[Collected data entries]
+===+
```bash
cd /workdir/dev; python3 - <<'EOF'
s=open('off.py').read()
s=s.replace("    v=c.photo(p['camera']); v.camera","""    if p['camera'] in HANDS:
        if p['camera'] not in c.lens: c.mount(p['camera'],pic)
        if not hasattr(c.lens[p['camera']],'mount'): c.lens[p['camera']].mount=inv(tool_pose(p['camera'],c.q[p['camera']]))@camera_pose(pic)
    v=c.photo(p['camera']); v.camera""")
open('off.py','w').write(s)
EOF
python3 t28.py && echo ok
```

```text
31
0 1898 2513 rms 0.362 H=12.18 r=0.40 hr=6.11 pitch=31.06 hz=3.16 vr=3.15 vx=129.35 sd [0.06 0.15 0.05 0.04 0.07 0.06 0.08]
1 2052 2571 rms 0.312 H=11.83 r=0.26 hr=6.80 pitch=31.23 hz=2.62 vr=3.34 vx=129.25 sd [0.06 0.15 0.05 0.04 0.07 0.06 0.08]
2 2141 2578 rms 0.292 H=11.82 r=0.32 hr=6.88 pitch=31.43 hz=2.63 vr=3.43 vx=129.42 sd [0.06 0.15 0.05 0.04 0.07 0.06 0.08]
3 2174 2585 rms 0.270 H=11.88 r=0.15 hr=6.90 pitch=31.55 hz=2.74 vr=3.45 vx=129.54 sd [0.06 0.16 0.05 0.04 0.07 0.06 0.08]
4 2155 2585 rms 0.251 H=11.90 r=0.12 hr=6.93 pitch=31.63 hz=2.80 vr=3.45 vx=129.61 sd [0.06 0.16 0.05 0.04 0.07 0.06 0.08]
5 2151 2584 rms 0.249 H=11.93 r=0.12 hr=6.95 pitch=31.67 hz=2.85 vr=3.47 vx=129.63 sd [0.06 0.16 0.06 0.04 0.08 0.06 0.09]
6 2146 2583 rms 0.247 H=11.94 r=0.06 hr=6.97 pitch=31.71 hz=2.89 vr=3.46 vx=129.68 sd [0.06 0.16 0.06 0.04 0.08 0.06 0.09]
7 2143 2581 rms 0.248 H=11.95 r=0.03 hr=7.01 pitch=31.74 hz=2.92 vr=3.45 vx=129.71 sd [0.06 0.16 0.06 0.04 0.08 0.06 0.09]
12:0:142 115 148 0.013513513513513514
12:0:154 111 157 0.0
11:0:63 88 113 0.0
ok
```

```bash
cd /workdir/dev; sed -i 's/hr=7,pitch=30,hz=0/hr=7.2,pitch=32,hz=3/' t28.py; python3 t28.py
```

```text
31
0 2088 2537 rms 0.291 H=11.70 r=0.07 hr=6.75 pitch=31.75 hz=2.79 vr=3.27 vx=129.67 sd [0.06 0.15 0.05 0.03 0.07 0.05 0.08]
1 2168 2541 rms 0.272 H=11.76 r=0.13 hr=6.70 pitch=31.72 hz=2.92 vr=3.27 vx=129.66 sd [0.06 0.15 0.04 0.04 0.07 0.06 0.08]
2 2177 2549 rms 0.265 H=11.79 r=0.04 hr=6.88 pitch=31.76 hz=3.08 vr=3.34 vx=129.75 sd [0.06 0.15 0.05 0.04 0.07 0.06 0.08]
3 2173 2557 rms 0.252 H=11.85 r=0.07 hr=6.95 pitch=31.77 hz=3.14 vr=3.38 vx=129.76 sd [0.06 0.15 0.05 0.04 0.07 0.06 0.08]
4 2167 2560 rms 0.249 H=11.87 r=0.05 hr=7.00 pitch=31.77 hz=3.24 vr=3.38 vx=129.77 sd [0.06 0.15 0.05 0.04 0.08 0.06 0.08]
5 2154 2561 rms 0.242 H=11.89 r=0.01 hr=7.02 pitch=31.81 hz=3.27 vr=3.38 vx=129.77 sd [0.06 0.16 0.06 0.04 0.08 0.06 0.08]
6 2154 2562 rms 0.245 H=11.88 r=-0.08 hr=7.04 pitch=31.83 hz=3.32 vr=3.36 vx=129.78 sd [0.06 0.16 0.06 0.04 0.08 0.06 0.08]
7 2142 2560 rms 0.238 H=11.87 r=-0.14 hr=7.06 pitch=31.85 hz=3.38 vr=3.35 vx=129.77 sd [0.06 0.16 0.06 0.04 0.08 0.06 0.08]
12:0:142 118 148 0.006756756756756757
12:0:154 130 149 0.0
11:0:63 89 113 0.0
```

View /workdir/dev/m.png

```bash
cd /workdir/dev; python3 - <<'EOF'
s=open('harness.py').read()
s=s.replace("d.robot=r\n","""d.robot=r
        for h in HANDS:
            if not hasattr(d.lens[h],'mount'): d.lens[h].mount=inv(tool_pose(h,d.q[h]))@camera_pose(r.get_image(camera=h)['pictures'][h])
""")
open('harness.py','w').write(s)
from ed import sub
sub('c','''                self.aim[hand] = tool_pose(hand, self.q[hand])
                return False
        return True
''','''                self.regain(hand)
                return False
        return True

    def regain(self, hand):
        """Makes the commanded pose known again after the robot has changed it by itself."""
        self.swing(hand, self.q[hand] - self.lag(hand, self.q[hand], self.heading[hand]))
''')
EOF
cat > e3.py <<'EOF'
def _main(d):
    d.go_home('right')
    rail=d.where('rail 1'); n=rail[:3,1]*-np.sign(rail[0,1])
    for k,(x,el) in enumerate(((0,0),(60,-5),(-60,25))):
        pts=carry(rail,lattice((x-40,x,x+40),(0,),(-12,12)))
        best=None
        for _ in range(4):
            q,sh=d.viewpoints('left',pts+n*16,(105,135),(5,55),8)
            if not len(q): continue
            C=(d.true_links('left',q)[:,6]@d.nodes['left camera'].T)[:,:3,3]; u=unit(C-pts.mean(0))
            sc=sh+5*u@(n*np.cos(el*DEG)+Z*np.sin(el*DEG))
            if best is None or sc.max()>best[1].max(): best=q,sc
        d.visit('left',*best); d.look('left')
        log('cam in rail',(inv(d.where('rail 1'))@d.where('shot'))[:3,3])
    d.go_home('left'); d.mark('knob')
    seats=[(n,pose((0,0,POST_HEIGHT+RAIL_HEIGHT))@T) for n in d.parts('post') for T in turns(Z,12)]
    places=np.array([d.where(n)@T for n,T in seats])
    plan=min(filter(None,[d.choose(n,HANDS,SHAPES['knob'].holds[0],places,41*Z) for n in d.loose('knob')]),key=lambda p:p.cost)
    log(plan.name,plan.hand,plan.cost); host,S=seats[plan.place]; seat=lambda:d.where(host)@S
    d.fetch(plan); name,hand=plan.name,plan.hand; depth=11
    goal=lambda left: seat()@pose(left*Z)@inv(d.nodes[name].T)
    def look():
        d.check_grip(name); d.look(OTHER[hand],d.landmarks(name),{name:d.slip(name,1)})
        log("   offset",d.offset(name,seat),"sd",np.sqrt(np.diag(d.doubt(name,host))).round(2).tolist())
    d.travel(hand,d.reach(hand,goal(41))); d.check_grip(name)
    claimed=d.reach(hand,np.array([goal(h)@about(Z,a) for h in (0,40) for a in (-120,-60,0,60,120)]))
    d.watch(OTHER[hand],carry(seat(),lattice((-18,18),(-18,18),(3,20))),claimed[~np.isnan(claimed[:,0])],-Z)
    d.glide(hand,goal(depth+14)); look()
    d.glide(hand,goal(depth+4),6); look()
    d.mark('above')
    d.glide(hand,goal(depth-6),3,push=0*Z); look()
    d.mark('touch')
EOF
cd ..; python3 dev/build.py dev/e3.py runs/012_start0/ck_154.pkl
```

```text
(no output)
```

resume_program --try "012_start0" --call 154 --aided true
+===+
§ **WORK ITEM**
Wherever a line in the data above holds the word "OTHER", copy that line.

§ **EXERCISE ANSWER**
        d.check_grip(name); d.look(OTHER[hand],d.landmarks(name),{name:d.slip(name,1)})
    d.watch(OTHER[hand],carry(seat(),lattice((-18,18),(-18,18),(3,20))),claimed[~np.isnan(claimed[:,0])],-Z)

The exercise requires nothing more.